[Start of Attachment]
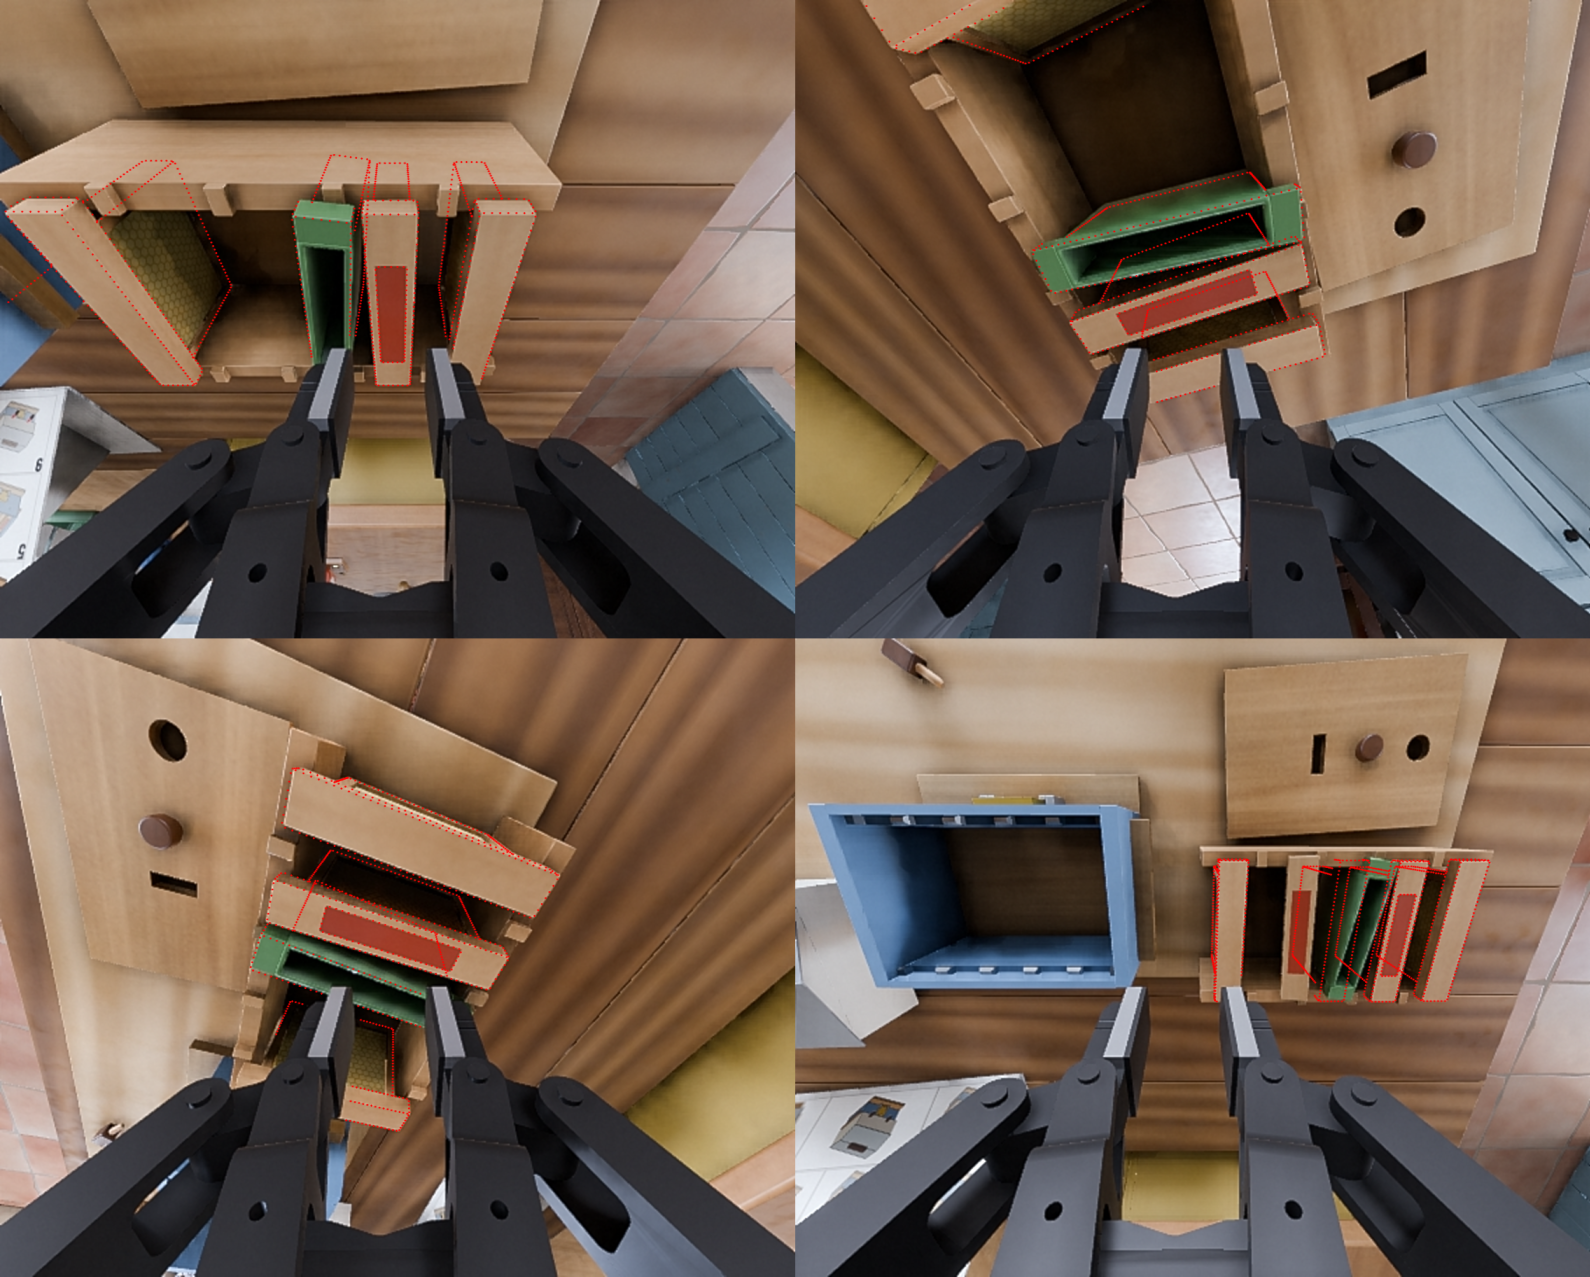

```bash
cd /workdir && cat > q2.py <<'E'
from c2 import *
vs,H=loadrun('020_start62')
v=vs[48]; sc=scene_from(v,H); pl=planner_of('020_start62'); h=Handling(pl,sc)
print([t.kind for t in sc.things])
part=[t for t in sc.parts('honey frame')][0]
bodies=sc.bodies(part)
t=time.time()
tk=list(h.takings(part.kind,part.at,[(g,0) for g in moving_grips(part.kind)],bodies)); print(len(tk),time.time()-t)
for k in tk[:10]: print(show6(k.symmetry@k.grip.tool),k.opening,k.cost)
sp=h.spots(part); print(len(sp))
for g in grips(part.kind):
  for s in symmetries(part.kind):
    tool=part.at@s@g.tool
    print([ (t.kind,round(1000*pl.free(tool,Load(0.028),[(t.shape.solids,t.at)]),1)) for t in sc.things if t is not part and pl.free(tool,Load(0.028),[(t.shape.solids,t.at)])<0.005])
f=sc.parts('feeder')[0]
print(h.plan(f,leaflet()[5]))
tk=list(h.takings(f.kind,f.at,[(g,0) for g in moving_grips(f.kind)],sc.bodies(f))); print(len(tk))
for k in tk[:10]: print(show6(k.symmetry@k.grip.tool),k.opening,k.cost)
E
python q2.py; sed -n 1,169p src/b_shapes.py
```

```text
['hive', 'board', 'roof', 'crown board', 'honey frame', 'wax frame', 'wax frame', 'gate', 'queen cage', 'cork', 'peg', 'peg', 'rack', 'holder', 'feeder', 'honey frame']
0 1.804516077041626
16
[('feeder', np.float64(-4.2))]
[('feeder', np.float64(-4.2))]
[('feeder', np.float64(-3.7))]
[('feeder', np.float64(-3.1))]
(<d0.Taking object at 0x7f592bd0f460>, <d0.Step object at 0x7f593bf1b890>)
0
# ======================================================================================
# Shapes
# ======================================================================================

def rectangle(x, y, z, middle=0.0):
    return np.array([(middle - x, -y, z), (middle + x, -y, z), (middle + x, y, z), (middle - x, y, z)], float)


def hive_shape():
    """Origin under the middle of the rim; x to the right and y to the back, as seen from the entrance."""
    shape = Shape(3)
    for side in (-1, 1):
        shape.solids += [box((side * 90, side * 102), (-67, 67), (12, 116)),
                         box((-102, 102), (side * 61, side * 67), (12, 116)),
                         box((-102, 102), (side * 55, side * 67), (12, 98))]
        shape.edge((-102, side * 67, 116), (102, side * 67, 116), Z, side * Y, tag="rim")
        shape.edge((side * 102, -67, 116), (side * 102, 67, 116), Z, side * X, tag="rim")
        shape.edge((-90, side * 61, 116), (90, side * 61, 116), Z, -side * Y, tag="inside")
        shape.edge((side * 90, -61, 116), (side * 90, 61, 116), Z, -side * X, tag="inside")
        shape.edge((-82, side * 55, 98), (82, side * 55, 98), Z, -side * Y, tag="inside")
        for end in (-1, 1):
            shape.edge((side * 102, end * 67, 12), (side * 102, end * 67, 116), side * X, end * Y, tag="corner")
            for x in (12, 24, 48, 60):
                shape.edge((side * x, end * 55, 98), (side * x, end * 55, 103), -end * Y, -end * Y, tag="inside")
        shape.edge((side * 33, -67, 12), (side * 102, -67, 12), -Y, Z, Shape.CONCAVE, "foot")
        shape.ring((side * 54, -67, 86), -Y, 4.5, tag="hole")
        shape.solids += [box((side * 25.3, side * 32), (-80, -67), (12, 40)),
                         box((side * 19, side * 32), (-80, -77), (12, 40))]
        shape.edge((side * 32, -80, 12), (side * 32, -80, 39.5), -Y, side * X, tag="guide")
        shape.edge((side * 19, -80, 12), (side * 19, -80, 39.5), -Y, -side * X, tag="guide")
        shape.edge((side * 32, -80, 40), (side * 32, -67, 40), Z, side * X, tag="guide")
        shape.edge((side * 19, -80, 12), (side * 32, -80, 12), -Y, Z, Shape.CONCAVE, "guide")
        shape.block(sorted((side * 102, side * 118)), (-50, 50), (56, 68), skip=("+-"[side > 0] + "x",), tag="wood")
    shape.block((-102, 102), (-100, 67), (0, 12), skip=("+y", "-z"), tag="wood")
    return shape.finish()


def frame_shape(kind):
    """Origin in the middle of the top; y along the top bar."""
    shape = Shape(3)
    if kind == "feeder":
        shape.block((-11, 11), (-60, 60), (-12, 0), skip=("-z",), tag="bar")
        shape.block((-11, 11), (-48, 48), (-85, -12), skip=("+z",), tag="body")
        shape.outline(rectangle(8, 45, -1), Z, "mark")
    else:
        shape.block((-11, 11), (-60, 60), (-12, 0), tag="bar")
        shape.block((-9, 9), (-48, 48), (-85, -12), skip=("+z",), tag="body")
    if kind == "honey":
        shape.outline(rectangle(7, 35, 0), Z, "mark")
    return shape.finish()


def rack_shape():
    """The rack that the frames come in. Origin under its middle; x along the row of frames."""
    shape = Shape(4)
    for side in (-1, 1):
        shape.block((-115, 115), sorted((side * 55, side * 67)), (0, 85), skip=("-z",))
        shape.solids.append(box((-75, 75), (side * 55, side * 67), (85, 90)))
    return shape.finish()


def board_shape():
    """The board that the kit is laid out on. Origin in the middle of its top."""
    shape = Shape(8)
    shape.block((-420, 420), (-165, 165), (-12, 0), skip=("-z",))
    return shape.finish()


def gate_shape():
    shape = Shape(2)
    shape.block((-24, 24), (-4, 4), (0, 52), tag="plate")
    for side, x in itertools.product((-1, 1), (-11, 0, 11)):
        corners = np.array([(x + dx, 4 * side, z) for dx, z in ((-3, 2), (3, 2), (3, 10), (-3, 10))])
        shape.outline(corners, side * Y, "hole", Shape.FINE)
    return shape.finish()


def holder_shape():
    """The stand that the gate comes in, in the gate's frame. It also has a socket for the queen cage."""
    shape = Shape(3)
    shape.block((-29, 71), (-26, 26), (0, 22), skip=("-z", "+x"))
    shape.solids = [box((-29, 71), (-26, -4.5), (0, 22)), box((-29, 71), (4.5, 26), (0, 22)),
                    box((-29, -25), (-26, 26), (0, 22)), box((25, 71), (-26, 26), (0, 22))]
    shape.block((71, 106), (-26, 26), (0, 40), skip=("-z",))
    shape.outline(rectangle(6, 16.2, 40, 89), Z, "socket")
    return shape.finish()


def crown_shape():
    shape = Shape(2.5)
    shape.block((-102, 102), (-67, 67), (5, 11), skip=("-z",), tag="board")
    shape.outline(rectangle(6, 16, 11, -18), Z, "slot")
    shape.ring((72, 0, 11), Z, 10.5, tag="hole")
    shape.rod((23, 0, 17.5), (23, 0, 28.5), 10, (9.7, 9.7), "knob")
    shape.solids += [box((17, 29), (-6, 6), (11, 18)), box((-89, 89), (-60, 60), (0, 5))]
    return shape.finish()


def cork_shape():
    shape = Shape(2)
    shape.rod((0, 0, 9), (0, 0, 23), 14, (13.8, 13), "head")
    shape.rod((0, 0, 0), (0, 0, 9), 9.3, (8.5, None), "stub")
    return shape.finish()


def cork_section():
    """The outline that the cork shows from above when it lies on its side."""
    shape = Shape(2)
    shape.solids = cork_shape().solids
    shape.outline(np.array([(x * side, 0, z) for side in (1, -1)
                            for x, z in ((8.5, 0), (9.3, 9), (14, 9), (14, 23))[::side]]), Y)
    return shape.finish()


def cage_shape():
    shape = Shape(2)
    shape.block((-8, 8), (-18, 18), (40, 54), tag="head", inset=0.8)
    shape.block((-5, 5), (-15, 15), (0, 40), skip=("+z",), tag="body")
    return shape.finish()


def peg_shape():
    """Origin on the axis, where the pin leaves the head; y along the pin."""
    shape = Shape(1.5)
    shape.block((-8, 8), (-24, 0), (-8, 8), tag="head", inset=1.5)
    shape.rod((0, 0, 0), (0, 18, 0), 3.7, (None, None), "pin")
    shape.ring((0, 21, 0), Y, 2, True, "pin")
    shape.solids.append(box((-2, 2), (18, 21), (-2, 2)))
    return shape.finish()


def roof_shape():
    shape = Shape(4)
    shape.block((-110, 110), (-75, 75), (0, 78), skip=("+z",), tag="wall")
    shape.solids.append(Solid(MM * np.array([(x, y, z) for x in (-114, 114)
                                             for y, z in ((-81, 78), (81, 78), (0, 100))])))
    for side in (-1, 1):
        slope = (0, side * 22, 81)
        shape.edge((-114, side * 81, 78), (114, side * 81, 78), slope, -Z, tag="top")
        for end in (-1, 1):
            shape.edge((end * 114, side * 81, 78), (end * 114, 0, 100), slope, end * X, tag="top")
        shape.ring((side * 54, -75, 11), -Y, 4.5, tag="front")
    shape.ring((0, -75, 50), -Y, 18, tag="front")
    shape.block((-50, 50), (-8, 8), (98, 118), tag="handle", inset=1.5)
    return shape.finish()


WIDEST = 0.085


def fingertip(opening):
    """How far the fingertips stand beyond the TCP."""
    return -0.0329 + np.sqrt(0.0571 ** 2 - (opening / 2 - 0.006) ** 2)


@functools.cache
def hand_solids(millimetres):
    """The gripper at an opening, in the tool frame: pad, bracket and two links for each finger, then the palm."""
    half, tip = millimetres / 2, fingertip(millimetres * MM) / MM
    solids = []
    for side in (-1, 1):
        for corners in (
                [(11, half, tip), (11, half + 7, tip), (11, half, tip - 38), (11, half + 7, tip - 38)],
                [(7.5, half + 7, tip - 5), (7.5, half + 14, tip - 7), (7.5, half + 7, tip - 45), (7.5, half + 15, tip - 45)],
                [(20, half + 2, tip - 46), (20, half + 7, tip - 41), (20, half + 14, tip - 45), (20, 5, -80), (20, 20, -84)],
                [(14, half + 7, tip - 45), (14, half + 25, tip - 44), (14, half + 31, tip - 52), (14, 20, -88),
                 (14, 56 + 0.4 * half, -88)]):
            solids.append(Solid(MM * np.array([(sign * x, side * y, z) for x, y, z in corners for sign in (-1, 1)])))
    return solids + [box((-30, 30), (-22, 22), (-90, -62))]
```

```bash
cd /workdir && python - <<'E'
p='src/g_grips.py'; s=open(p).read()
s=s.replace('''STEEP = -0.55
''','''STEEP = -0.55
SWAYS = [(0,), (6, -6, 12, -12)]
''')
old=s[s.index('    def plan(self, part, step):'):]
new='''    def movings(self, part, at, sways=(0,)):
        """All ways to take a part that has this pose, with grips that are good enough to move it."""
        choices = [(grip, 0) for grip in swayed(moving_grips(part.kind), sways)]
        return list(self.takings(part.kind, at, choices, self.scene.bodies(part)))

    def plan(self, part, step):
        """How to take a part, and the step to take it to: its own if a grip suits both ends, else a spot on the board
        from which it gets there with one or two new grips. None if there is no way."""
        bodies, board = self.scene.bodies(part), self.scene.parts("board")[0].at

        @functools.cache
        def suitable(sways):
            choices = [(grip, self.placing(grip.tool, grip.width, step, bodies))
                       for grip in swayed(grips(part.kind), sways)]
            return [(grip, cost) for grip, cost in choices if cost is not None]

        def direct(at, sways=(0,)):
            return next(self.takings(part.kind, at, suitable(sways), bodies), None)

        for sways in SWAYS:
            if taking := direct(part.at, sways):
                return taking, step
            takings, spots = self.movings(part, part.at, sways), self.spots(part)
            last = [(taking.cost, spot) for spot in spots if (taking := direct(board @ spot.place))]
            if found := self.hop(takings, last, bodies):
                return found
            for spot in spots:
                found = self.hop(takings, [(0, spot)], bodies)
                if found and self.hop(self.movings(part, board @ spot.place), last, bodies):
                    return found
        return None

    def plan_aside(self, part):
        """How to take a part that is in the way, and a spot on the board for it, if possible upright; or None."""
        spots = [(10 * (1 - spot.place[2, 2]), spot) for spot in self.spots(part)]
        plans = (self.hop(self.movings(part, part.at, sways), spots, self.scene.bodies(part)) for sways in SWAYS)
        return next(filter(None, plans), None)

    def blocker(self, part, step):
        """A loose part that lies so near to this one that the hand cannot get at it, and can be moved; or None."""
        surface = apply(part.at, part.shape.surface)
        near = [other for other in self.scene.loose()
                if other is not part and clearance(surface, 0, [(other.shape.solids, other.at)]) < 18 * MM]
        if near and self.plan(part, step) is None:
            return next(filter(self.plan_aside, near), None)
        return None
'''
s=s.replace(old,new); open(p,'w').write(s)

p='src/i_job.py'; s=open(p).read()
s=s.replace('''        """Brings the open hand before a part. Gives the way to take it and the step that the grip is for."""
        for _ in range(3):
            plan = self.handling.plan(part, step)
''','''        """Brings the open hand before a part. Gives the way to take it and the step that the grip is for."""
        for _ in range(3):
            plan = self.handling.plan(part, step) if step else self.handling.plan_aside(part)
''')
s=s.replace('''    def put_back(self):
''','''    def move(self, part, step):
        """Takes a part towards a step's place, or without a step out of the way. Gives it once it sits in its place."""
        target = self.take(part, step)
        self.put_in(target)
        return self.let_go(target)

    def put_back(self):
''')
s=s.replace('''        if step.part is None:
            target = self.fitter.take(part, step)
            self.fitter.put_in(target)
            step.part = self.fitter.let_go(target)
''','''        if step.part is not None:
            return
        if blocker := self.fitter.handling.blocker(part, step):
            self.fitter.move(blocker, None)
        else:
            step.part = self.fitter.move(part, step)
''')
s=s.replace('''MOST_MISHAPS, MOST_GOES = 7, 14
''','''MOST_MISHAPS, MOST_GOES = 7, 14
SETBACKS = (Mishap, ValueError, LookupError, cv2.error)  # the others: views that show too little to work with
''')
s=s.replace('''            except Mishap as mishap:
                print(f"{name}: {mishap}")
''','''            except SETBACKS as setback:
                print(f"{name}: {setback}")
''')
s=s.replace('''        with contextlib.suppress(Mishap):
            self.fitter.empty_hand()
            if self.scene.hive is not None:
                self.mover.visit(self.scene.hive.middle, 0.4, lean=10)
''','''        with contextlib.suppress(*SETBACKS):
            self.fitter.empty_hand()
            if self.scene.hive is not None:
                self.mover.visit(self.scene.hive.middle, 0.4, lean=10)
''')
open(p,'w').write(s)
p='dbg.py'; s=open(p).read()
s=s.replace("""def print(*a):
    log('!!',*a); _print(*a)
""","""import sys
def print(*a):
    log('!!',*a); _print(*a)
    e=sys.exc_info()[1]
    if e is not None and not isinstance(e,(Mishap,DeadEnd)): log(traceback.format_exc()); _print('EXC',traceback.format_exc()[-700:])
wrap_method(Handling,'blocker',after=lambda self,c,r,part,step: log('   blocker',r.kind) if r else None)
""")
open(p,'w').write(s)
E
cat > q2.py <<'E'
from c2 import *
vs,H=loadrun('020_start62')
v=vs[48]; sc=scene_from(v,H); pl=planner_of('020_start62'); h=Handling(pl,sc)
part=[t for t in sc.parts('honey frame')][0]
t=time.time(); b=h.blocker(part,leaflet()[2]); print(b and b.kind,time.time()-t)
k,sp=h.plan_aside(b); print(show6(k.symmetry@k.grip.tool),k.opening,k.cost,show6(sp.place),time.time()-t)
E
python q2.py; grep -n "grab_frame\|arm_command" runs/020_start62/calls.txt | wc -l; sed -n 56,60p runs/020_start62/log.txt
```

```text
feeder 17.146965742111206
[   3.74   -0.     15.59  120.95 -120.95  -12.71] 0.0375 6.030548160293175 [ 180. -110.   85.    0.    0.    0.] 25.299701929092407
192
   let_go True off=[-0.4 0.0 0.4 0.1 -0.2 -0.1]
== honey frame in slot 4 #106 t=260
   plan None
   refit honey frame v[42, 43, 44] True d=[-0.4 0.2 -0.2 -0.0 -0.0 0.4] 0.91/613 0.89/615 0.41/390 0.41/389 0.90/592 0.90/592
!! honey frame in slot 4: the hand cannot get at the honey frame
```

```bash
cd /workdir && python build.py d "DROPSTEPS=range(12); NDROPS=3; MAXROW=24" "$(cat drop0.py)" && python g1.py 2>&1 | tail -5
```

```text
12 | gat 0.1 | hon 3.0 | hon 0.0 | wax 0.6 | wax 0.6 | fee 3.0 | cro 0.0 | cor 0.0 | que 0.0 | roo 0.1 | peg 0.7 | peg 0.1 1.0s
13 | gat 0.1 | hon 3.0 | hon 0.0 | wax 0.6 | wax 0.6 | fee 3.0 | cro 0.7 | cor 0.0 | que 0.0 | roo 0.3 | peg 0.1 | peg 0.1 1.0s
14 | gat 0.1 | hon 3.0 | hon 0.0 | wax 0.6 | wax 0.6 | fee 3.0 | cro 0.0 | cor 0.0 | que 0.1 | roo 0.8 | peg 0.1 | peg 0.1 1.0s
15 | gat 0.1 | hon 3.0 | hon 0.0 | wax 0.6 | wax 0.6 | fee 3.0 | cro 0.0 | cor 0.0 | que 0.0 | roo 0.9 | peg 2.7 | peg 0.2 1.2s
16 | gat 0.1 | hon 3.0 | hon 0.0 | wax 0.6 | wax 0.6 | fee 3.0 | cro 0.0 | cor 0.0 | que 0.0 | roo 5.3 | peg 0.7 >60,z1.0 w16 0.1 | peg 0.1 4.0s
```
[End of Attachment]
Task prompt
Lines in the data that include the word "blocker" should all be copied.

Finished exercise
    def blocker(self, part, step):
        if blocker := self.fitter.handling.blocker(part, step):
            self.fitter.move(blocker, None)
wrap_method(Handling,'blocker',after=lambda self,c,r,part,step: log('   blocker',r.kind) if r else None)
t=time.time(); b=h.blocker(part,leaflet()[2]); print(b and b.kind,time.time()-t)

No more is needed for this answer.